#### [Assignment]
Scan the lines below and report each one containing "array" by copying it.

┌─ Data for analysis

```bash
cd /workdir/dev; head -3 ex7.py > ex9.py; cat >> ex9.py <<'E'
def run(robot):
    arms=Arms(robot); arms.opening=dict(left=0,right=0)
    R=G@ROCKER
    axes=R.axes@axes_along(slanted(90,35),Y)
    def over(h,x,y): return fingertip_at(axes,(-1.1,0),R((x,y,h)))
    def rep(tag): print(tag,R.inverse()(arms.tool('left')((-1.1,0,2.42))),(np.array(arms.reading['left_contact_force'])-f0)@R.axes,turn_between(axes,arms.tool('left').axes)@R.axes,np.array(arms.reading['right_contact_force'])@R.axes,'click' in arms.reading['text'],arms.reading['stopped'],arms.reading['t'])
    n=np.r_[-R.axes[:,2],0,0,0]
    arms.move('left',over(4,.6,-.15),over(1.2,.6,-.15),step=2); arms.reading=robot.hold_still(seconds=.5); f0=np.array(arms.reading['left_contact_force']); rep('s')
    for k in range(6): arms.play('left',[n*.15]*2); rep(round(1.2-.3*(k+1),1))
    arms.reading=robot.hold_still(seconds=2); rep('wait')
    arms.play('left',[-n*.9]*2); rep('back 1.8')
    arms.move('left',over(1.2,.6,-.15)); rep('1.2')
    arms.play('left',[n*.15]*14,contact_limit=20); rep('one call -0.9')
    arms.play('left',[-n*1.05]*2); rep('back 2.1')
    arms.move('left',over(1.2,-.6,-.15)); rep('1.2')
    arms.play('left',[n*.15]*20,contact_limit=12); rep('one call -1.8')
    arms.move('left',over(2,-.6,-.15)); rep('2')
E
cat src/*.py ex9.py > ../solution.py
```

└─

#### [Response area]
    def rep(tag): print(tag,R.inverse()(arms.tool('left')((-1.1,0,2.42))),(np.array(arms.reading['left_contact_force'])-f0)@R.axes,turn_between(axes,arms.tool('left').axes)@R.axes,np.array(arms.reading['right_contact_force'])@R.axes,'click' in arms.reading['text'],arms.reading['stopped'],arms.reading['t'])
    arms.move('left',over(4,.6,-.15),over(1.2,.6,-.15),step=2); arms.reading=robot.hold_still(seconds=.5); f0=np.array(arms.reading['left_contact_force']); rep('s')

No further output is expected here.